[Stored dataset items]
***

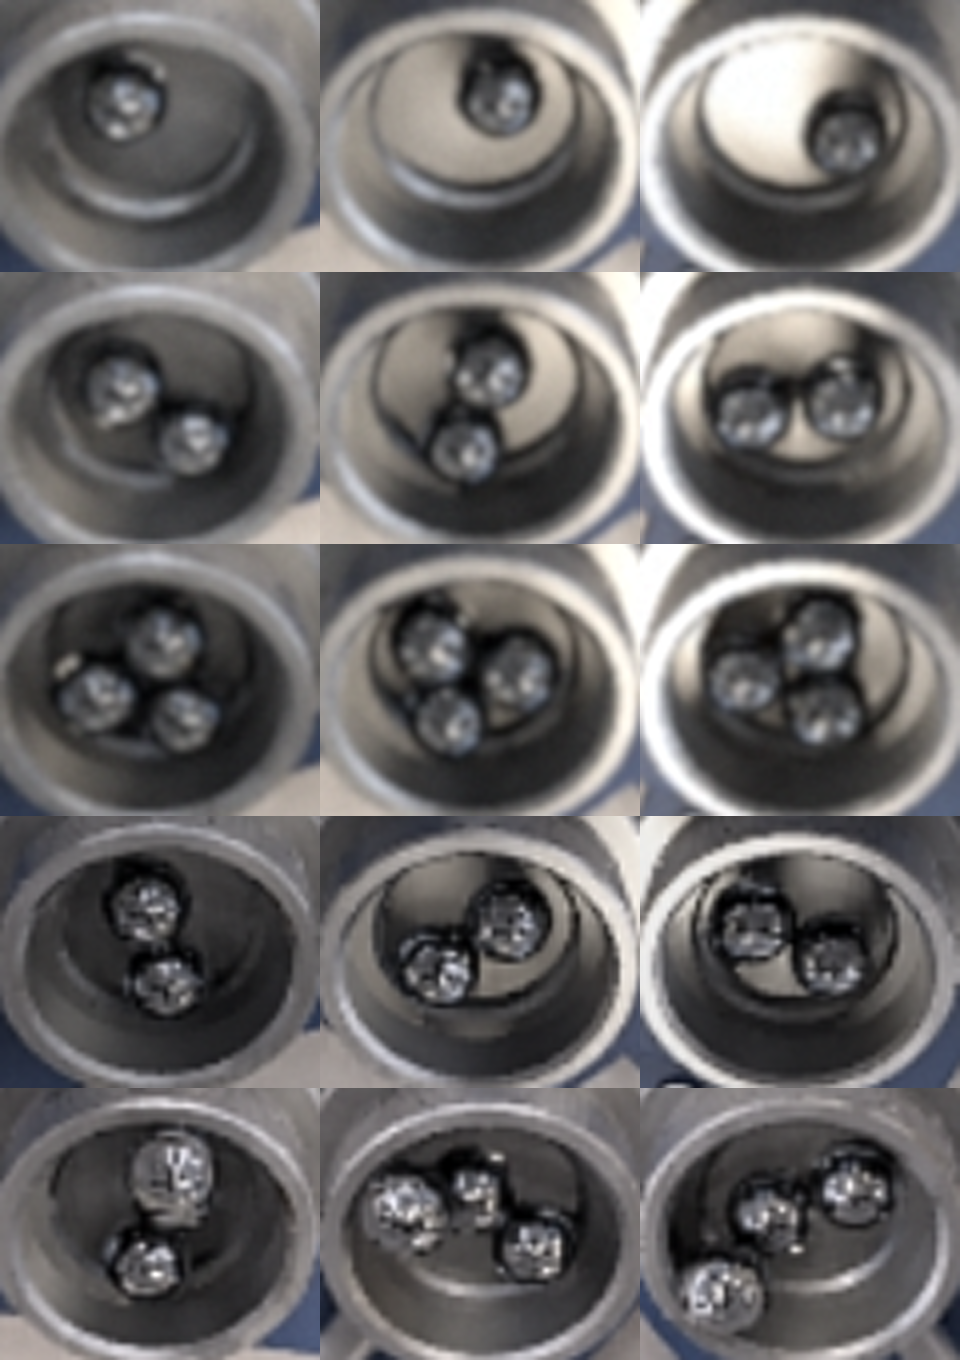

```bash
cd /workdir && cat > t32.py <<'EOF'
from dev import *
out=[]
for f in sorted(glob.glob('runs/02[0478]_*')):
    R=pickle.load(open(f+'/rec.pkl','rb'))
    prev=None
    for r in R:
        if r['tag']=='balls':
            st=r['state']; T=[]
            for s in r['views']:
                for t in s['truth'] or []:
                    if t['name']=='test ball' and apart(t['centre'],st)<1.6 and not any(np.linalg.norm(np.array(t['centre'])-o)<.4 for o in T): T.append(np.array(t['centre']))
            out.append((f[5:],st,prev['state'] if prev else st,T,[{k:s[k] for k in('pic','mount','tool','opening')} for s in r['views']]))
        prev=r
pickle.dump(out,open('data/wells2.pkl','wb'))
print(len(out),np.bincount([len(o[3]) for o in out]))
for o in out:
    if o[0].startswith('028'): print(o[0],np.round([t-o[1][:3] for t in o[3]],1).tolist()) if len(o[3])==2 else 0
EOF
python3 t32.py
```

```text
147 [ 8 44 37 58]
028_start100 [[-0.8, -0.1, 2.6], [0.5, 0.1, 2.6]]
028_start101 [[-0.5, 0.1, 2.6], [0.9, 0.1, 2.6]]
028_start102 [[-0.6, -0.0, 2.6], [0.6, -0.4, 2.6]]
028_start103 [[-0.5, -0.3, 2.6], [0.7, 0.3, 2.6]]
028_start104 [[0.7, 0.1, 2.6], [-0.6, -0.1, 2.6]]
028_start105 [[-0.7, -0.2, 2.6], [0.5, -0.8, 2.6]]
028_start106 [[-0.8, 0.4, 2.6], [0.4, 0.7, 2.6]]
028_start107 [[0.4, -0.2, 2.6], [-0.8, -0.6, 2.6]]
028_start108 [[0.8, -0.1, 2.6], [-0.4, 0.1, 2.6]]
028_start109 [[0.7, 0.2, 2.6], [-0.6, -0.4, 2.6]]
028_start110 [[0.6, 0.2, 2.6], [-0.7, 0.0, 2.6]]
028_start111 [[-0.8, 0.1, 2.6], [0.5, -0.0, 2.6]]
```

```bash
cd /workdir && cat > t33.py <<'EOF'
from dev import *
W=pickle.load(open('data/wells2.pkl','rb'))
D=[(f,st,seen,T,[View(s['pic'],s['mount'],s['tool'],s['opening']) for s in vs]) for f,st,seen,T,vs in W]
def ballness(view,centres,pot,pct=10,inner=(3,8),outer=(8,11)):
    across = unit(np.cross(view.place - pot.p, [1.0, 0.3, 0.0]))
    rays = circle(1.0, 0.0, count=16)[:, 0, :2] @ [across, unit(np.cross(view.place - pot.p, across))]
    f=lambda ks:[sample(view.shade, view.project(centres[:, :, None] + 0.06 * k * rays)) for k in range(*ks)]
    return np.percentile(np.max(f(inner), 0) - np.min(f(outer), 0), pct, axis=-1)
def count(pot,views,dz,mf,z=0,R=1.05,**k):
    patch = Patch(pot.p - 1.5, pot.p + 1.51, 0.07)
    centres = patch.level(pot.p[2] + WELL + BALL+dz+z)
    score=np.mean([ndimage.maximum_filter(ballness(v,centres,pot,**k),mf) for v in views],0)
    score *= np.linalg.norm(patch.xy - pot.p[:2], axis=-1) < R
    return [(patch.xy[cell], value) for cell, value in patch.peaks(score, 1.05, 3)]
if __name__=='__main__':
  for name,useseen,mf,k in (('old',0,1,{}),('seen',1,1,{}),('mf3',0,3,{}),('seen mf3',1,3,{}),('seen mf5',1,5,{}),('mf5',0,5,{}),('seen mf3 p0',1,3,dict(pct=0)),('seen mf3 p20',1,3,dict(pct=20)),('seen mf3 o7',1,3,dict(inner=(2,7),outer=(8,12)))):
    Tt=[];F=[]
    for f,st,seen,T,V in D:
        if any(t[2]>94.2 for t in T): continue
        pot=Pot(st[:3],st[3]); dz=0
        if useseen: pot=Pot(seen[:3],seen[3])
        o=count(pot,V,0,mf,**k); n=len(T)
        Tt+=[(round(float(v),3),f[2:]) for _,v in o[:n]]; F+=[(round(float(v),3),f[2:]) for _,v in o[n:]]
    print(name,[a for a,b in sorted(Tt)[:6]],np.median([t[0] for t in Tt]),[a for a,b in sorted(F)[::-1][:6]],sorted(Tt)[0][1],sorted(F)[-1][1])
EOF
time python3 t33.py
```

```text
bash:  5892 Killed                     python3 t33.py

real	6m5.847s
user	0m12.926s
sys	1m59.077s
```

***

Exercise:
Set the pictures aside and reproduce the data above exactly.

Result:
```bash
cd /workdir && cat > t32.py <<'EOF'
from dev import *
out=[]
for f in sorted(glob.glob('runs/02[0478]_*')):
    R=pickle.load(open(f+'/rec.pkl','rb'))
    prev=None
    for r in R:
        if r['tag']=='balls':
            st=r['state']; T=[]
            for s in r['views']:
                for t in s['truth'] or []:
                    if t['name']=='test ball' and apart(t['centre'],st)<1.6 and not any(np.linalg.norm(np.array(t['centre'])-o)<.4 for o in T): T.append(np.array(t['centre']))
            out.append((f[5:],st,prev['state'] if prev else st,T,[{k:s[k] for k in('pic','mount','tool','opening')} for s in r['views']]))
        prev=r
pickle.dump(out,open('data/wells2.pkl','wb'))
print(len(out),np.bincount([len(o[3]) for o in out]))
for o in out:
    if o[0].startswith('028'): print(o[0],np.round([t-o[1][:3] for t in o[3]],1).tolist()) if len(o[3])==2 else 0
EOF
python3 t32.py
```

```text
147 [ 8 44 37 58]
028_start100 [[-0.8, -0.1, 2.6], [0.5, 0.1, 2.6]]
028_start101 [[-0.5, 0.1, 2.6], [0.9, 0.1, 2.6]]
028_start102 [[-0.6, -0.0, 2.6], [0.6, -0.4, 2.6]]
028_start103 [[-0.5, -0.3, 2.6], [0.7, 0.3, 2.6]]
028_start104 [[0.7, 0.1, 2.6], [-0.6, -0.1, 2.6]]
028_start105 [[-0.7, -0.2, 2.6], [0.5, -0.8, 2.6]]
028_start106 [[-0.8, 0.4, 2.6], [0.4, 0.7, 2.6]]
028_start107 [[0.4, -0.2, 2.6], [-0.8, -0.6, 2.6]]
028_start108 [[0.8, -0.1, 2.6], [-0.4, 0.1, 2.6]]
028_start109 [[0.7, 0.2, 2.6], [-0.6, -0.4, 2.6]]
028_start110 [[0.6, 0.2, 2.6], [-0.7, 0.0, 2.6]]
028_start111 [[-0.8, 0.1, 2.6], [0.5, -0.0, 2.6]]
```

```bash
cd /workdir && cat > t33.py <<'EOF'
from dev import *
W=pickle.load(open('data/wells2.pkl','rb'))
D=[(f,st,seen,T,[View(s['pic'],s['mount'],s['tool'],s['opening']) for s in vs]) for f,st,seen,T,vs in W]
def ballness(view,centres,pot,pct=10,inner=(3,8),outer=(8,11)):
    across = unit(np.cross(view.place - pot.p, [1.0, 0.3, 0.0]))
    rays = circle(1.0, 0.0, count=16)[:, 0, :2] @ [across, unit(np.cross(view.place - pot.p, across))]
    f=lambda ks:[sample(view.shade, view.project(centres[:, :, None] + 0.06 * k * rays)) for k in range(*ks)]
    return np.percentile(np.max(f(inner), 0) - np.min(f(outer), 0), pct, axis=-1)
def count(pot,views,dz,mf,z=0,R=1.05,**k):
    patch = Patch(pot.p - 1.5, pot.p + 1.51, 0.07)
    centres = patch.level(pot.p[2] + WELL + BALL+dz+z)
    score=np.mean([ndimage.maximum_filter(ballness(v,centres,pot,**k),mf) for v in views],0)
    score *= np.linalg.norm(patch.xy - pot.p[:2], axis=-1) < R
    return [(patch.xy[cell], value) for cell, value in patch.peaks(score, 1.05, 3)]
if __name__=='__main__':
  for name,useseen,mf,k in (('old',0,1,{}),('seen',1,1,{}),('mf3',0,3,{}),('seen mf3',1,3,{}),('seen mf5',1,5,{}),('mf5',0,5,{}),('seen mf3 p0',1,3,dict(pct=0)),('seen mf3 p20',1,3,dict(pct=20)),('seen mf3 o7',1,3,dict(inner=(2,7),outer=(8,12)))):
    Tt=[];F=[]
    for f,st,seen,T,V in D:
        if any(t[2]>94.2 for t in T): continue
        pot=Pot(st[:3],st[3]); dz=0
        if useseen: pot=Pot(seen[:3],seen[3])
        o=count(pot,V,0,mf,**k); n=len(T)
        Tt+=[(round(float(v),3),f[2:]) for _,v in o[:n]]; F+=[(round(float(v),3),f[2:]) for _,v in o[n:]]
    print(name,[a for a,b in sorted(Tt)[:6]],np.median([t[0] for t in Tt]),[a for a,b in sorted(F)[::-1][:6]],sorted(Tt)[0][1],sorted(F)[-1][1])
EOF
time python3 t33.py
```

```text
bash:  5892 Killed                     python3 t33.py

real	6m5.847s
user	0m12.926s
sys	1m59.077s
```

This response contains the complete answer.